Having travelled and lived in many different places I know that we should be used to lack of planning and logical reasoning, and yet it seems that while some things are better here, many things are worse. For example, never before have I had to wait a month for an ATM card to be ordered and sent, an ATM card that you then need to take into the bank to activate. Then when trying to use said ATM card for the first time and failing, you check the balance and find that £2300 has vanished, you are told not to worry, sometimes the ATM machine takes a few days to update. A few days??? How about 3 weeks. 3 weeks when everybody else’s cards are working just fine. How can it be a simple case of it not updating when you’ve never made a withdrawal on the account? Where did the money go? Managing to stay calm enough to give their theory a go, we found all systems and balances had returned to normal a few days ago.

On a more positive note, we did finally this week manage to finish early enough to take the shuttle up to the university to go and use the swimming pool for the first time. The Olympic size indoor swimming pool is stunning, surrounded by cedar forest that is viewed through immense vaulted windows. We have been waiting nearly 3 months to get through the bureaucracy and get the swim pass and find the time to use it. Sadly, keeping with the theme of the week we only got to swim 2 lengths before we were told to get out as we had no swimming cap. C’est la vie.
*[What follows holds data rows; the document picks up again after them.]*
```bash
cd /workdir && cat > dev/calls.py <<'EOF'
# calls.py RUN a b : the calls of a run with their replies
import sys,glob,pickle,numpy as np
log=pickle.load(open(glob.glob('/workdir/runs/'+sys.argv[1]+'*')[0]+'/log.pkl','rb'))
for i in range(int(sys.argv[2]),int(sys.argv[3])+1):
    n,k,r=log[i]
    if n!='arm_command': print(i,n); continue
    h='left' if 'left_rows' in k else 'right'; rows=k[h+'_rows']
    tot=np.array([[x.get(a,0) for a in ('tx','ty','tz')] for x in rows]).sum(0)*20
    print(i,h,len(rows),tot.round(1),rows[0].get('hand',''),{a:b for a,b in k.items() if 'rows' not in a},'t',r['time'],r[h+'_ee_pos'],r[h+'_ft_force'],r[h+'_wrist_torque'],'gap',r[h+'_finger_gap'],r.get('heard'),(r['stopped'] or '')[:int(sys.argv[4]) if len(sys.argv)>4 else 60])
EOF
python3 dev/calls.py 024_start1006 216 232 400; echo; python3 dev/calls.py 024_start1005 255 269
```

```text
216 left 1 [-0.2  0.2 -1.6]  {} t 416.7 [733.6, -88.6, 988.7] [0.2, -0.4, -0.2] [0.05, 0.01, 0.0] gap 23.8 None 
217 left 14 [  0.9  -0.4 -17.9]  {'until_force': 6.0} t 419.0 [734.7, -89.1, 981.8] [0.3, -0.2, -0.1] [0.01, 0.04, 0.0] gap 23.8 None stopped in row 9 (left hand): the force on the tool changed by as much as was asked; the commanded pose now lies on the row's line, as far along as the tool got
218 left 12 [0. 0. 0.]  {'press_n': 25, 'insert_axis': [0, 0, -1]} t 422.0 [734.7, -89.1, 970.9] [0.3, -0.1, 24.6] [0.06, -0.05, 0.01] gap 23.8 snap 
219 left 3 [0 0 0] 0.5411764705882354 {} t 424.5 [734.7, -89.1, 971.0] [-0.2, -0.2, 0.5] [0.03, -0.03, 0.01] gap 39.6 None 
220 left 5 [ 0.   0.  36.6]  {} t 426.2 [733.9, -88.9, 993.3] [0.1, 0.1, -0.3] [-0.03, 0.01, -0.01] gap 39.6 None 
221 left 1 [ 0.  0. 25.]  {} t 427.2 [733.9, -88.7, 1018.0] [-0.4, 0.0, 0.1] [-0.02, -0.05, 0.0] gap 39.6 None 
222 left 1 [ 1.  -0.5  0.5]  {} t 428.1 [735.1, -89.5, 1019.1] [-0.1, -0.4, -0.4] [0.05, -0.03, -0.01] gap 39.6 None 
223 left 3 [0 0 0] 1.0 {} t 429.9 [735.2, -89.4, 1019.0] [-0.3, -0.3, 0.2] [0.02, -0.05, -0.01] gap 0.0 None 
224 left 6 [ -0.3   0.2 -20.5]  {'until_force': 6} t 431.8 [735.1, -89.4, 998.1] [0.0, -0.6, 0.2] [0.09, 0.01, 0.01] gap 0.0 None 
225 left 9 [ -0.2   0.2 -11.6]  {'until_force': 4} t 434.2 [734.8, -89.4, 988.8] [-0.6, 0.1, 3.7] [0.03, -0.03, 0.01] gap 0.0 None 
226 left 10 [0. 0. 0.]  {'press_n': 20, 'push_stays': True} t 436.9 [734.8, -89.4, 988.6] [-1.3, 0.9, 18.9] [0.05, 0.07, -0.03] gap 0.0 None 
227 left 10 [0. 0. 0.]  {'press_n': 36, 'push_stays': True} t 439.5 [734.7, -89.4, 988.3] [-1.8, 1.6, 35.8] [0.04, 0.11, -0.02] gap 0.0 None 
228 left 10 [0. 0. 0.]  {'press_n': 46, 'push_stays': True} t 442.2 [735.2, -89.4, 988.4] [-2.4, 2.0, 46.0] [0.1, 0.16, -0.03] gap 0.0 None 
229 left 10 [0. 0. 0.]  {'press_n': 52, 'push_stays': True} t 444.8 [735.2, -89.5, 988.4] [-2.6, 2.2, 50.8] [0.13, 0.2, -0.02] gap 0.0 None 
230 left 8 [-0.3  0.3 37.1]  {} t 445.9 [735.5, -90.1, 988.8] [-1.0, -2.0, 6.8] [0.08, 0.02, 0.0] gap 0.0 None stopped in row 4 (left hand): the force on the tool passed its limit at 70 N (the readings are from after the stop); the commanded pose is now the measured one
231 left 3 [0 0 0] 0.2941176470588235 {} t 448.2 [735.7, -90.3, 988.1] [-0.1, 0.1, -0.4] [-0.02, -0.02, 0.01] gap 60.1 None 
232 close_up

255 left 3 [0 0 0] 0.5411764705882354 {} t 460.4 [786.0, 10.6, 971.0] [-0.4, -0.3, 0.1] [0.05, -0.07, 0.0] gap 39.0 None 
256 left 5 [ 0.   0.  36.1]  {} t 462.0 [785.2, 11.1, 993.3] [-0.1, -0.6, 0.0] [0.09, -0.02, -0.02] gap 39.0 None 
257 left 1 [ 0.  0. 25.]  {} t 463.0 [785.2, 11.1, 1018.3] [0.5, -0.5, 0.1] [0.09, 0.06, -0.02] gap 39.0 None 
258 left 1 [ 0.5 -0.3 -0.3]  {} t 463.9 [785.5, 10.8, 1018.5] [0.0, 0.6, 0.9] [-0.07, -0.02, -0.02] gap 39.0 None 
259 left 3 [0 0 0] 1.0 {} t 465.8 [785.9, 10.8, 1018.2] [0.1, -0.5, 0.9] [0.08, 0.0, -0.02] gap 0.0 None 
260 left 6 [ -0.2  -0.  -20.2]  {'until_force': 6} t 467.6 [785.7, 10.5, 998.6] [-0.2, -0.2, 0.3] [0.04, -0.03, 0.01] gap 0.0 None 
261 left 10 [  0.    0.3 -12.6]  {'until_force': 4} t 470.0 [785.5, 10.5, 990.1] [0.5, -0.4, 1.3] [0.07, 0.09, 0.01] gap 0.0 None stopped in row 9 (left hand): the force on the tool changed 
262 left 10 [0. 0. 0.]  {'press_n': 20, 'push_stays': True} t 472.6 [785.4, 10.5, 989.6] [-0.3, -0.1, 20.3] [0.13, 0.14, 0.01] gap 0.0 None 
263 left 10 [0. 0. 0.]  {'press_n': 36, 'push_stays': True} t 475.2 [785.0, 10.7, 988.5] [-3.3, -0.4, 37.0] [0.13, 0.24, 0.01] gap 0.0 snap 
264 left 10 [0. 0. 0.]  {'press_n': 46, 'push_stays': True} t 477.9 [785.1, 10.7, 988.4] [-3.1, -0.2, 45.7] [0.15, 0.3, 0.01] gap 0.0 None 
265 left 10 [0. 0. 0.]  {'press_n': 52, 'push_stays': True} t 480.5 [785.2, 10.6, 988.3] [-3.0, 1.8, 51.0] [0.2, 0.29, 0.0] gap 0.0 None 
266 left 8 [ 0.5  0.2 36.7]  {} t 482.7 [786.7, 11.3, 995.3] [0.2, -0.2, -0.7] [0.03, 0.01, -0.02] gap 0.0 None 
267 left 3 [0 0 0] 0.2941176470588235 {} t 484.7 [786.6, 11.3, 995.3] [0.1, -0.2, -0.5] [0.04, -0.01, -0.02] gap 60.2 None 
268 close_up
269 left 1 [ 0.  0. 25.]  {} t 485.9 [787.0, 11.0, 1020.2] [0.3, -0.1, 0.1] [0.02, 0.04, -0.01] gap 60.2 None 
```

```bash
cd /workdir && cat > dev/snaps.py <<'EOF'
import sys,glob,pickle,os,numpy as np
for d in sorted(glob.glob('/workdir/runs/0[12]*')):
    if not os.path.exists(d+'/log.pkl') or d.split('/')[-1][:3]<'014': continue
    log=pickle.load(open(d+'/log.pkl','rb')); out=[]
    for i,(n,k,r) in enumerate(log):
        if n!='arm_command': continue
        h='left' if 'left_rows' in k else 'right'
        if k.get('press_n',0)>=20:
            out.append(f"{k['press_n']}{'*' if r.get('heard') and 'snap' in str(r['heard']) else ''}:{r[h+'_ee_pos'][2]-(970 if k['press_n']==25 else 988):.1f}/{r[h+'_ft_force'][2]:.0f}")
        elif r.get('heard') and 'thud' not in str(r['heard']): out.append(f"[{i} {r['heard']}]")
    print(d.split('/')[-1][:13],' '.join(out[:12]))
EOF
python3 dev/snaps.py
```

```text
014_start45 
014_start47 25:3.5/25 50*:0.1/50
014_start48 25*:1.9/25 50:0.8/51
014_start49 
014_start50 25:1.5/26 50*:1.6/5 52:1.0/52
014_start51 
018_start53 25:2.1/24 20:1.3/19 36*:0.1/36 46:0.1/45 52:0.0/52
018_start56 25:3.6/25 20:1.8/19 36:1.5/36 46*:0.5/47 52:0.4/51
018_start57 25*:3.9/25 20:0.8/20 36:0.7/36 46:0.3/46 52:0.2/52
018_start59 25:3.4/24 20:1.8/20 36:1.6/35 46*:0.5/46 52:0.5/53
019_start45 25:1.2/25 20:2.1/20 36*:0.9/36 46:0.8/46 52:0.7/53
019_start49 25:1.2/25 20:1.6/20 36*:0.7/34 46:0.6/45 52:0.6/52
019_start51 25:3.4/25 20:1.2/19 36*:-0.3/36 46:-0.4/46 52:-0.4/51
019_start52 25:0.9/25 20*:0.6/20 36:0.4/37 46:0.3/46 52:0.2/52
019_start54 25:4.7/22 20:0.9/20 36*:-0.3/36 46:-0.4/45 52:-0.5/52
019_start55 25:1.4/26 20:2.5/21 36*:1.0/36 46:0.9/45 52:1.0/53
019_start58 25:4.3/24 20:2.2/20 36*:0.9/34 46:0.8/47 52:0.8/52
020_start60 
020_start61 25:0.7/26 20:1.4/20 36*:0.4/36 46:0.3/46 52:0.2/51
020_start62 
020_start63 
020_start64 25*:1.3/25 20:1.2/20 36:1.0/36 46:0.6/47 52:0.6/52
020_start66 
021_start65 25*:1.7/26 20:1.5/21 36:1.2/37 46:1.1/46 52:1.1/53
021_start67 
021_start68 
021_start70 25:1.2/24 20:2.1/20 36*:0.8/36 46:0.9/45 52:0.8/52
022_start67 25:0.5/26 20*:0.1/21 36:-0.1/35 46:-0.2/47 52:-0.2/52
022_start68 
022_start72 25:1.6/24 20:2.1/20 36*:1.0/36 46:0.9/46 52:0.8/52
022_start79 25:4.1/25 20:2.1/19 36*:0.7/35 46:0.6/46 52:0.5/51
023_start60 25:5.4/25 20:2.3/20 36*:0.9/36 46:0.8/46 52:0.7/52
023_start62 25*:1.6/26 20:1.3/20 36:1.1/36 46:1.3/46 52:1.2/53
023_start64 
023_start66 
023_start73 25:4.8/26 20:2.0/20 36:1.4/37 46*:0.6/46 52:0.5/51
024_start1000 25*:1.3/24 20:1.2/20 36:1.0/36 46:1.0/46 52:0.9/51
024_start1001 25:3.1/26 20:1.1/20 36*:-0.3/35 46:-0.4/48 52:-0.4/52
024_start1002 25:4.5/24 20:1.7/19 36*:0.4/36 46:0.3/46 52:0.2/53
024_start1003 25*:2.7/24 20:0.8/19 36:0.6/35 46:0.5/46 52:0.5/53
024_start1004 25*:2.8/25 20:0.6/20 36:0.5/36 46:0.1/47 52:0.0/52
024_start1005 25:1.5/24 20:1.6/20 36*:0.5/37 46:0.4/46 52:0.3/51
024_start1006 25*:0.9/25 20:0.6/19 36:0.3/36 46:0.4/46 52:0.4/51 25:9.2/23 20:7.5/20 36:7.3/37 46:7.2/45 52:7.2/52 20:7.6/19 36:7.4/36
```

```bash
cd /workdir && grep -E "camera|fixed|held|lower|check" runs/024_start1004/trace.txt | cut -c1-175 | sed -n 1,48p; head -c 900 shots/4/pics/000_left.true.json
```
The one absolute saving grace of the week, one which in itself nearly reduced me to tears… tears of relief, justice and joy, was the fixing of our shower. Since we have arrived we have had problems with the shower. It took up to 15 minutes running to get hot water through and often the pressure was so weak that I had to sit on the floor to rinse my hair. In comparison to Thailand where I often showered twice a day, here it was cut to 2-3 times a week interspersed with unpleasant bucket scrubs. When reporting the problem we were informed that this was all quite normal. After 9 weeks of weekly emails and an escalation to a higher power, they finally came and inspected it. I received an email this week to say that they had found one of the pipes to be nearly completely blocked with mineral build-up and ‘sorry for the inconvenience.’ Now we have a possibly one of the best showers we’ve ever had and just need to deal with the small matter of the shower head holder being positioned so high that the new hot and high pressured water jets right over our heads. Baby steps, but we’ll get things sorted.

My apologies for the negativity and lack of pictures. Note to self… must try harder next week at positive thinking.

3 comments:

The Shah of Shazam said...

I've never met this woman, and feel compelled to write the following:

This is the single greatest blog ever put upon the interwebs.

That is all.

Anonymous said...

Poor Tanya - things must be bad for you to be feeling negative - never met anyone more upbeat in my life!
Brilliant read as always!
Love Val xxx

Unknown said...

Thank you kindly for the lovely comments, much appreciated!!